Die Fragestellung „Was ist Gedächtnis und Erinnerung“ öffnet das Feld in Richtung der unterschiedlichen Formen von Gedächtnis als „Aufbewahrungsort aller Erinnerungen“. Die möglichen Irrtümer des autobiografischen Gedächtnisses zeigen dessen sozialen Konstruktcharakter auf, der ausgehend von Maurice Halbwachs’ Theorie kollektiver Erinnerung diskutiert wird.

„Medien des Erinnerns“, lautet die Überschrift des dritten Kapitels. Medien sind als vermittelnde Systeme zwischen den „individuellen und kollektiven Dimensionen von Gedächtnis und Erinnerung“ (S.127) anzusehen. Die Funktion von Medien – als Gedächtnismedien - ist längst nicht auf die reine Vermittlung beschränkt. Sie strukturieren, bilden, prägen den Inhalt mit und schaffen vielfach Sinn, der sich in die verschiedenen Formen des Gedächtnisses einschreibt. Der in diesem Kapitel entfaltete kulturwissenschaftliche Fächer spannt sich von der antiken Skepsis gegenüber der aufkommenden Schrift als dem Gedächtnis und der geistigen Entwicklung abträglich, über die „Gedächtniskunst“ (S.136). Er umfasst die Printmedien bis hin zu den modernen Medien Film, Fernsehen und dem Internet, dem mit seinen „partizipativen Möglichkeiten“ mit seinen flüchtigen Speichermedien eine gewichtige Funktion für die Ausdifferenzierung und Individualisierung von Erinnerungskulturen zugemessen wird, dessen emanzipatorische Funktion allerdings durch „ökonomische Zwänge und gesellschaftspolitische Machtverhältnisse“ beschränkt bleiben. Eine Sonderrolle innerhalb der Gedächtnismedien spielen die Erinnerungsorte, da sie vor allem für eine „normative[...] Identitätsstiftung“ (S.128) genutzt werden.

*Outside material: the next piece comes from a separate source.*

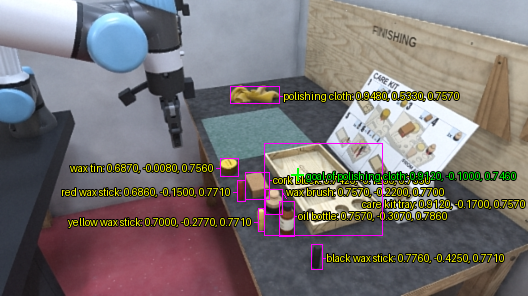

Das abschließende Kapitel „Forschungsgebiete“ verdeutlicht noch einmal die Interdisziplinarität des Ansatzes von Gudehus, Eichenberg und Welzer. Es verwundert nicht, dass Geschichtswissenschaft und Philosophie in der Rekonstruktion von Vergangenheit und im Nachdenken über Erinnerung ein zentraler Stellenwert zukommt, der seinerseits weit in die Vergangenheit reicht. Ähnliches gilt für die Literaturwissenschaften, die im Zuge des „Erinnerungsbooms“ (S. 249) der 1980er und 90er Jahre maßgeblich zur Erforschung von kollektiver Erinnerung beigetragen haben. Doch auch jüngere Disziplinen, wie die Geschlechterforschung haben das Feld geweitet, da die individuelle wie die kollektiv-kulturelle Erinnerung eine „Grundlage der Analyse der sozialen Konstruktion von Geschlecht darstellt“. (S.324)

Mit Gedächtnis und Erinnerung haben Gudehus, Eichenberg und Welzer eine fulminante Sammlung von Aufsätzen vorgelegt, die für lehrende Praktiker/innen, wissenschaftlich Arbeitende und Studierende inspirierend sein kann. Ein gutes Sachregister, eine angenehm knappe Auswahlbiographie und Adressen zentraler Forschungsinstitute runden das sehr gute Gesamtbild ab.